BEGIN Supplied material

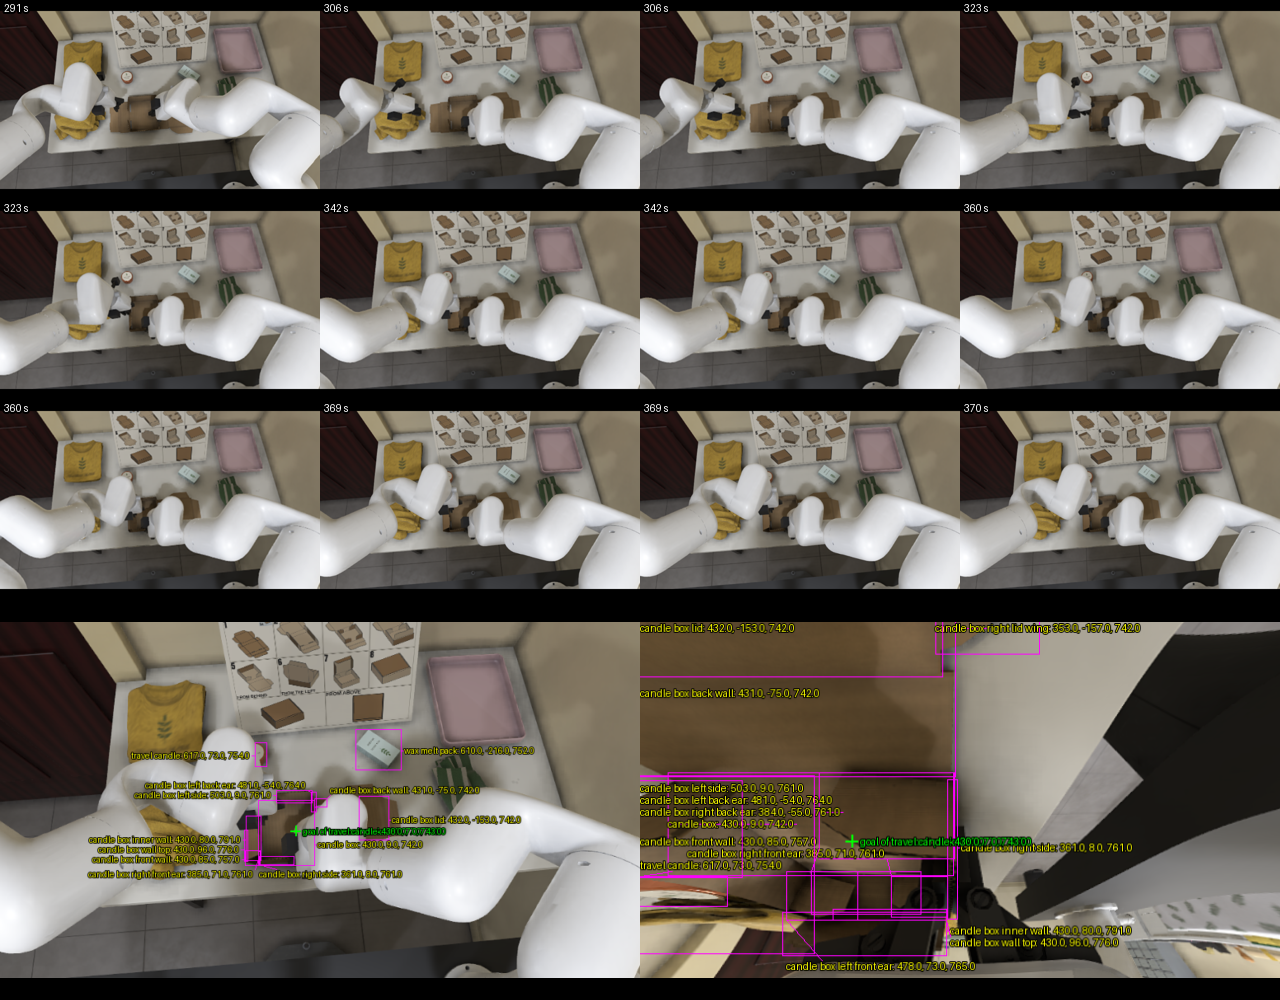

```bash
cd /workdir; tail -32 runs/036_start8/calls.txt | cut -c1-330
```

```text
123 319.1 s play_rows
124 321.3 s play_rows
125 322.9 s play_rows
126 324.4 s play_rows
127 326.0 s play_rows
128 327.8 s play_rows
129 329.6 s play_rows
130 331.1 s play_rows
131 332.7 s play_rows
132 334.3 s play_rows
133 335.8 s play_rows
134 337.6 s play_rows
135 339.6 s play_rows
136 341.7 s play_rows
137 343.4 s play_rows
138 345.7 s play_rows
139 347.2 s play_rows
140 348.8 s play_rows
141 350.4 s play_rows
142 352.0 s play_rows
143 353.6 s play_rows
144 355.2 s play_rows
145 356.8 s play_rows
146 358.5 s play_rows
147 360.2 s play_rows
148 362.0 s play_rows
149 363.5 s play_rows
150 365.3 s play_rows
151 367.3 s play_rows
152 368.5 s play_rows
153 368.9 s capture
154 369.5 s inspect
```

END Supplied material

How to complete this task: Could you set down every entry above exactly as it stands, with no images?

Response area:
```bash
cd /workdir; tail -32 runs/036_start8/calls.txt | cut -c1-330
```

```text
123 319.1 s play_rows
124 321.3 s play_rows
125 322.9 s play_rows
126 324.4 s play_rows
127 326.0 s play_rows
128 327.8 s play_rows
129 329.6 s play_rows
130 331.1 s play_rows
131 332.7 s play_rows
132 334.3 s play_rows
133 335.8 s play_rows
134 337.6 s play_rows
135 339.6 s play_rows
136 341.7 s play_rows
137 343.4 s play_rows
138 345.7 s play_rows
139 347.2 s play_rows
140 348.8 s play_rows
141 350.4 s play_rows
142 352.0 s play_rows
143 353.6 s play_rows
144 355.2 s play_rows
145 356.8 s play_rows
146 358.5 s play_rows
147 360.2 s play_rows
148 362.0 s play_rows
149 363.5 s play_rows
150 365.3 s play_rows
151 367.3 s play_rows
152 368.5 s play_rows
153 368.9 s capture
154 369.5 s inspect
```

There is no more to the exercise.